Artigo - Paternidade socioafetiva - Por Luiz Fernando Valladão
Luiz Fernando Valladão: Advogado, diretor do Instituto Brasileiro de Direito de
Família de Minas Gerais (IBDFAM/MG)
A notória revolução ocorrida no âmbito da família brasileira revela mudanças
conceituais, sendo uma delas a criação das relações socioafetivas. Essas são as que
envolvem pessoas sem qualquer parentesco sanguíneo, como a relação entre filhos
e pais de criação ou, de maneira figurada, de coração. Trata-se da relação baseada
no afeto e não apenas na origem biológica, a chamada paternidade socioafetiva.

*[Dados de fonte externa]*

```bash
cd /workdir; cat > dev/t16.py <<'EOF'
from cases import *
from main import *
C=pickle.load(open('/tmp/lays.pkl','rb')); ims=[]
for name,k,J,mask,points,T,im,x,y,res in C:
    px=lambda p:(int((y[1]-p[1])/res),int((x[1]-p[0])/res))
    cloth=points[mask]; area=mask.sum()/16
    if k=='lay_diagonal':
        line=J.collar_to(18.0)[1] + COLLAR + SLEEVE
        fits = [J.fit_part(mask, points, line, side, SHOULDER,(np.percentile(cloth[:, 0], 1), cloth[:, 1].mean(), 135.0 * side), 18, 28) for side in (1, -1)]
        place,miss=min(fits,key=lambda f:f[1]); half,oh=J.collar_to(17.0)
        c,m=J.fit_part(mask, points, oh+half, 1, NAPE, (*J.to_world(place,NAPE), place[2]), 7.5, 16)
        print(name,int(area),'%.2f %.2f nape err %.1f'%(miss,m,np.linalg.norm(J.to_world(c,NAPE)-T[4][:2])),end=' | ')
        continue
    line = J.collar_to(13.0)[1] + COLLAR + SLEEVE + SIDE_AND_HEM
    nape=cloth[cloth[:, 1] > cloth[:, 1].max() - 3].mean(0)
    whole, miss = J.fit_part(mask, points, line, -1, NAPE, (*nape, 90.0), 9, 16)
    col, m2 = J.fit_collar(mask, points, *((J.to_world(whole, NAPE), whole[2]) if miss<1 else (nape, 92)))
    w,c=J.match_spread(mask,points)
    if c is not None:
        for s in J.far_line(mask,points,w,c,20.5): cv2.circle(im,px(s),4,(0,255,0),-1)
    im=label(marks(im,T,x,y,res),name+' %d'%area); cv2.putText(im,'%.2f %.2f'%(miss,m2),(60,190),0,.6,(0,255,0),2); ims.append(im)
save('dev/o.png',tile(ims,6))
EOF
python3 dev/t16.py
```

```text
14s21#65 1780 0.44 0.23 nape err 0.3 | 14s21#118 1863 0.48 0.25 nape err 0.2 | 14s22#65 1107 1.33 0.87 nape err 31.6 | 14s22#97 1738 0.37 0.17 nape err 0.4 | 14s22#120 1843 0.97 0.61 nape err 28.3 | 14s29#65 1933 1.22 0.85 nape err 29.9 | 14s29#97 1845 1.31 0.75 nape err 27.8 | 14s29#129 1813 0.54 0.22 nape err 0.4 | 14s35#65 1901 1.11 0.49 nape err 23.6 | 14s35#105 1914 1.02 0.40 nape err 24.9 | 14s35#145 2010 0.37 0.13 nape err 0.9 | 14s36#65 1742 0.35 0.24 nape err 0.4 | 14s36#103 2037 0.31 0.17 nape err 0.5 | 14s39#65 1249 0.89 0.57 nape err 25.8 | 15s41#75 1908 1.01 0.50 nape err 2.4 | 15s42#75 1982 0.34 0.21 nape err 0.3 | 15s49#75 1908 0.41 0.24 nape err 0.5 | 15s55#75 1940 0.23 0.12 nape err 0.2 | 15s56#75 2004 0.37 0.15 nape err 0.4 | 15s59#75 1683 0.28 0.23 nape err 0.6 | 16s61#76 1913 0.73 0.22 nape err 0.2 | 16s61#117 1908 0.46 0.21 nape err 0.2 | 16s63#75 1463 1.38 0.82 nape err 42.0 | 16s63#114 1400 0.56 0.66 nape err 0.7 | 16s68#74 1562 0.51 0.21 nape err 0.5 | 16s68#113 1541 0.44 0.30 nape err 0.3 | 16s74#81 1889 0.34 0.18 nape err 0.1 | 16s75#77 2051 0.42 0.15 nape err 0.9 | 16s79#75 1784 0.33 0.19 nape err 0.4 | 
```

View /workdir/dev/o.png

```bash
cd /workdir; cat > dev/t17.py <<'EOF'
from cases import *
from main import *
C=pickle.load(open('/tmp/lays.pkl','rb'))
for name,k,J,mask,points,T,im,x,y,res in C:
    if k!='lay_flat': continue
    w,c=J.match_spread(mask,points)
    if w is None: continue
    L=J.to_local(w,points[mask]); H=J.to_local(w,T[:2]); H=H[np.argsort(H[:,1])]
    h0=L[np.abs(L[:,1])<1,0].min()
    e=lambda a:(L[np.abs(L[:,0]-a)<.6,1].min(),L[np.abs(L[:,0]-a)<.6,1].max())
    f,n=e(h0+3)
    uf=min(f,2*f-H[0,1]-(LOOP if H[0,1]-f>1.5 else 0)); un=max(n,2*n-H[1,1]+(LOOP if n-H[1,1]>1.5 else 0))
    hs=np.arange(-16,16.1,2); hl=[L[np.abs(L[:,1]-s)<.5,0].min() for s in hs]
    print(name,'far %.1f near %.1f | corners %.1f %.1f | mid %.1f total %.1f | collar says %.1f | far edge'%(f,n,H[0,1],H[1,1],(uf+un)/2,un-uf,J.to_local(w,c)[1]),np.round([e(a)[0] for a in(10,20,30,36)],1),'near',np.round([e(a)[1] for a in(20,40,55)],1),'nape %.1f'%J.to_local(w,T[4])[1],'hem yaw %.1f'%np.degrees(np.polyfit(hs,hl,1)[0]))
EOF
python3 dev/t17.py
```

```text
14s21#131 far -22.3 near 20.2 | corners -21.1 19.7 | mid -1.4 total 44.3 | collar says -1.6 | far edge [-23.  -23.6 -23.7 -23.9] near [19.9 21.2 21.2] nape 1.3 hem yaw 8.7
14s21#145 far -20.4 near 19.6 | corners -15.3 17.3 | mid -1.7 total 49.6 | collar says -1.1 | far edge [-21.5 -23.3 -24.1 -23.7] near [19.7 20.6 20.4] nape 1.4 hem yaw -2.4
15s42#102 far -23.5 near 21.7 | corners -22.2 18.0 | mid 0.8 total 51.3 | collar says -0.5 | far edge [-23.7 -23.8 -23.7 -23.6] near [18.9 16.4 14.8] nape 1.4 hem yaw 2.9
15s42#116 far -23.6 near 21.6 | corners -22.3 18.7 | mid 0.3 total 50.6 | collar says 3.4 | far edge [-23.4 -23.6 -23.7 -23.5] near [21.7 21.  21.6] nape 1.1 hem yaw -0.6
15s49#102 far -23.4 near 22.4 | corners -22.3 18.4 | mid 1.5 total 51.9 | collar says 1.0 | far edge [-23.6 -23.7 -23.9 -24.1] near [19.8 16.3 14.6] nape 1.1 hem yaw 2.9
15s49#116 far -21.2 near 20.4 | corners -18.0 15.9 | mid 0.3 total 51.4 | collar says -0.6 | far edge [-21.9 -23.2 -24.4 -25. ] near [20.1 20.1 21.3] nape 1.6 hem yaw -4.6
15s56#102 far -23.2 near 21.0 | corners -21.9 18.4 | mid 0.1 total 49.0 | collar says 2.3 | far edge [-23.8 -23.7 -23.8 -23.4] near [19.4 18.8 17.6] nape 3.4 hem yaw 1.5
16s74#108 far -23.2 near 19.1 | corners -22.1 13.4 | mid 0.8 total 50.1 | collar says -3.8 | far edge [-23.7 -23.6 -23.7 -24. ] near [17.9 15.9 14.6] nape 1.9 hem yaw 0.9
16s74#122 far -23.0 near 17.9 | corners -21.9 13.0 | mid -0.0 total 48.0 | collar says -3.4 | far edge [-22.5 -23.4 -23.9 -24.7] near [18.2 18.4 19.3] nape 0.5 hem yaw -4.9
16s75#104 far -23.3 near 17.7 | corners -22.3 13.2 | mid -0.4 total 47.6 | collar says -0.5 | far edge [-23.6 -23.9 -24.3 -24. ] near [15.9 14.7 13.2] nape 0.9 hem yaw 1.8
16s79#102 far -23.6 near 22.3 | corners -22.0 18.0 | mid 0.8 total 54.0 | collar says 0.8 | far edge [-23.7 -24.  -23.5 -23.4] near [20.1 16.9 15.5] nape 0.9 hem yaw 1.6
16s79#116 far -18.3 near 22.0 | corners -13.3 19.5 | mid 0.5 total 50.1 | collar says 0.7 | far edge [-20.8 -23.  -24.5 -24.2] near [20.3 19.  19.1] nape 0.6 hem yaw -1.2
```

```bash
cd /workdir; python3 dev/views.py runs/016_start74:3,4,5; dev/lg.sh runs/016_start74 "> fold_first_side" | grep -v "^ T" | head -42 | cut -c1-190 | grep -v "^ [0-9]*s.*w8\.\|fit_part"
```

Apesar de a paternidade socioafetiva não estar expressamente prevista em nossa
legislação atual, não existem dúvidas de que ela está assegurada
constitucionalmente na Carta Magna. Nela, está registrado que “os filhos, havidos
ou não da relação do casamento, ou por adoção, terão os mesmos direitos e
qualificações, proibidas quaisquer designações discriminatórias relativas à filiação”.
Além disso, segundo o Código Civil, “o parentesco é natural ou civil, conforme
resulte de consanguinidade ou outra origem”.
A expressão “outra origem”, entre outras hipóteses, significa o parentesco derivado
do carinho, do respeito, da afeição e da dedicação, mesmo que a relação existente
entre seus sujeitos não seja de cunho biológico. Portanto, afere-se do dispositivo
legal mencionado que o parentesco biológico não é o único que gera efeitos
jurídicos e sociais. Pelo contrário, em determinados casos, a verdade biológica,
ainda que provada pelo quase infalível exame de DNA, cede espaço para a verdade
socioafetiva, construída com base nas situações de afeto mútuo entre pais e filhos.
Essa afirmativa traz à baila a importância primordial do pai social, cuja ligação com
o filho não foi gerada a partir de uma relação sexual, muitas vezes sem a menor
importância para os seus protagonistas, mas sim derivada do amor, da dedicação e
do carinho constantes durante toda uma vida.
Destaque-se que a tese defendida, depois de ter sido amplamente discutida pelos
operadores do direito, encontra total amparo na jurisprudência brasileira, inclusive
nos tribunais superiores, onde já se decidiu que “o reconhecimento de paternidade
é válido e se reflete na existência duradoura do vínculo socioafetivo entre pais e
filhos. A relação socioafetiva é fato que não pode ser, e não é, desconhecido pelo
direito” (relatora, ministra Nancy Andrighi, do Superior Tribunal de Justiça). Diante
disso, não obstante o indispensável estudo dos casos, com todas as suas
particularidades e especificidades, é possível concluir que a paternidade
socioafetiva pode muitas vezes se sobrepor à paternidade biológica. E, quando tal
fato ocorrer, obviamente haverá consequências em outros setores, como no direito
a alimentos e no direito sucessório.